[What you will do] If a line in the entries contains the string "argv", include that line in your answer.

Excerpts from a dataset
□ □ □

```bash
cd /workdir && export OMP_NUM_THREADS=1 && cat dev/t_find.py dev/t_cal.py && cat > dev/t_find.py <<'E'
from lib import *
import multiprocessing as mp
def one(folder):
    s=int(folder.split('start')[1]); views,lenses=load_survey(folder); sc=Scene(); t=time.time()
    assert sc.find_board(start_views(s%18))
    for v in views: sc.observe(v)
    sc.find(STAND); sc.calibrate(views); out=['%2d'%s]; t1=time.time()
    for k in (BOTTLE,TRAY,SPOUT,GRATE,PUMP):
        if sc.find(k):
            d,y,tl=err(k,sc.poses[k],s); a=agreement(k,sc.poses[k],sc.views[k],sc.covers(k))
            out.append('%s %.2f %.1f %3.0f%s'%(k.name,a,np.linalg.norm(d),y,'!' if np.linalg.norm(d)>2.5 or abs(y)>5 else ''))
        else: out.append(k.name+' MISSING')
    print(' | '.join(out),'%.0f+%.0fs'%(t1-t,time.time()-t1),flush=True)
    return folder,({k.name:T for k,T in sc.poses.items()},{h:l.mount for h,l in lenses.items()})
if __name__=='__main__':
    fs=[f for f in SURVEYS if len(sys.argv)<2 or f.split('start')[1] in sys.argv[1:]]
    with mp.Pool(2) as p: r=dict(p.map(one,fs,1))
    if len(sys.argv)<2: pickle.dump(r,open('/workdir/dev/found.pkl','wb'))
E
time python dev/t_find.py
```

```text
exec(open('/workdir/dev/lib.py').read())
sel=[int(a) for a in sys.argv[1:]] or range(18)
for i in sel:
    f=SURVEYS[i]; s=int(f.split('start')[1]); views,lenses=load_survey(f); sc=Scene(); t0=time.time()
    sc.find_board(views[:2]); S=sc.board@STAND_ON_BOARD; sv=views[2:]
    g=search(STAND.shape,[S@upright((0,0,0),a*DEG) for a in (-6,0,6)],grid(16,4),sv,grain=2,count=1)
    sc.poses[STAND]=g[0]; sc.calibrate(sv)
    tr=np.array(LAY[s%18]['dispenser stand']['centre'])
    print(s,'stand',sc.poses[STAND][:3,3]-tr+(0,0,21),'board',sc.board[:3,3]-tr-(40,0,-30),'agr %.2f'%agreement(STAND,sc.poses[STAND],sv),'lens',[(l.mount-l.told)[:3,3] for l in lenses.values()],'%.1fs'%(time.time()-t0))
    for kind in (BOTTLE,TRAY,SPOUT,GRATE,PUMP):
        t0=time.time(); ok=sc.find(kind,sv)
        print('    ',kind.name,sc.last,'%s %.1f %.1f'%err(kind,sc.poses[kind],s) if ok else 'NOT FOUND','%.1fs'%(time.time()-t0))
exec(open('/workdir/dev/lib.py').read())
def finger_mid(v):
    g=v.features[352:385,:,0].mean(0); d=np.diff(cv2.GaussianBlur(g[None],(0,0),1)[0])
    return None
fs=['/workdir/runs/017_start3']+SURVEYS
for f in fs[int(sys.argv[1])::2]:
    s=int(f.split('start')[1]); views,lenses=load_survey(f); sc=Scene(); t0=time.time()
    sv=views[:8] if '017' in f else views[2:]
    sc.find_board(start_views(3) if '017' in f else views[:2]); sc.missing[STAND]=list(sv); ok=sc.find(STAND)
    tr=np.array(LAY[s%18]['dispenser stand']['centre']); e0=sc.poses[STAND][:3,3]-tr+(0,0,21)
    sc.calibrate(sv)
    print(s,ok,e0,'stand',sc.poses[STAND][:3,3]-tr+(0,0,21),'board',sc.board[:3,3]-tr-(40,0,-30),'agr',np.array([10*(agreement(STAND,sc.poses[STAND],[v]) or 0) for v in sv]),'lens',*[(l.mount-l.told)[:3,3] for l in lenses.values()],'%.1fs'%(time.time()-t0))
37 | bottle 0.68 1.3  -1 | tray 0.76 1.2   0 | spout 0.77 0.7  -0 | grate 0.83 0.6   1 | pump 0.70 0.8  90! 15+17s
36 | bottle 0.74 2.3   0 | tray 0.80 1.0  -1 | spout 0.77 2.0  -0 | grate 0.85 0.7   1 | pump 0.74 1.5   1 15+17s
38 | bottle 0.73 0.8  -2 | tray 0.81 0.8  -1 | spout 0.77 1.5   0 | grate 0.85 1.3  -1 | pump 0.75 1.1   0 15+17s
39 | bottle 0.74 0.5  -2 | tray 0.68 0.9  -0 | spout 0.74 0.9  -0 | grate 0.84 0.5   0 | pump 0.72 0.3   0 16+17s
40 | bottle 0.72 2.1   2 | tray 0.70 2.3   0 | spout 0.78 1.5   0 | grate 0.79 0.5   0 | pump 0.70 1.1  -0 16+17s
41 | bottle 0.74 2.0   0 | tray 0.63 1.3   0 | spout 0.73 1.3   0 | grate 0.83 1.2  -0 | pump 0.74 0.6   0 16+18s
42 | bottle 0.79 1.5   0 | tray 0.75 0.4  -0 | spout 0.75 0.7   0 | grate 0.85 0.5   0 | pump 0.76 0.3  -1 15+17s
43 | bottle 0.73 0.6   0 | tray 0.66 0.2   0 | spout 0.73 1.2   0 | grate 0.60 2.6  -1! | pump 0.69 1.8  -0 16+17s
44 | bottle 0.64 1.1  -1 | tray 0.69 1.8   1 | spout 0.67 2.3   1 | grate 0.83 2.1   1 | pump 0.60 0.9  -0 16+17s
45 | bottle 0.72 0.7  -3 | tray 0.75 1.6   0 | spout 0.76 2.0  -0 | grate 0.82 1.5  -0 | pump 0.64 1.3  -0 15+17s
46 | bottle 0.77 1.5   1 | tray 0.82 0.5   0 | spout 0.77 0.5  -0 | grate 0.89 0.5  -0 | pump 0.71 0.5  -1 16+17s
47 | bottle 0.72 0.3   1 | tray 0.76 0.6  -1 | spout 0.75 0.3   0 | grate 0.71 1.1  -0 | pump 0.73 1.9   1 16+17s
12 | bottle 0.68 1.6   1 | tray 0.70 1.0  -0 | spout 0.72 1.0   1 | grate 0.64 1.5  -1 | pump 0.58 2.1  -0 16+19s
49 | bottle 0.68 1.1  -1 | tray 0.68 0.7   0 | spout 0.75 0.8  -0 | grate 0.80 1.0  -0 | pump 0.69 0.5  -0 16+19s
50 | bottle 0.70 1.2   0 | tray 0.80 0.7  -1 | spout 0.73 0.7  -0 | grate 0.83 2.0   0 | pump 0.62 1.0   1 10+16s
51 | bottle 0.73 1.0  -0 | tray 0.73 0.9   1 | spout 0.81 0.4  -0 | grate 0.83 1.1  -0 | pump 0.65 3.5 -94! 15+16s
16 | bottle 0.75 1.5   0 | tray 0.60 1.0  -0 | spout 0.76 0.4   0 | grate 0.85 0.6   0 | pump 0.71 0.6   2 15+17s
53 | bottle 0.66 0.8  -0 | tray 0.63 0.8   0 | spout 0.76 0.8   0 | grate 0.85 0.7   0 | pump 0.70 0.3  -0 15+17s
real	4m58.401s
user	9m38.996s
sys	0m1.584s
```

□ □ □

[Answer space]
    fs=[f for f in SURVEYS if len(sys.argv)<2 or f.split('start')[1] in sys.argv[1:]]
    if len(sys.argv)<2: pickle.dump(r,open('/workdir/dev/found.pkl','wb'))
sel=[int(a) for a in sys.argv[1:]] or range(18)
for f in fs[int(sys.argv[1])::2]:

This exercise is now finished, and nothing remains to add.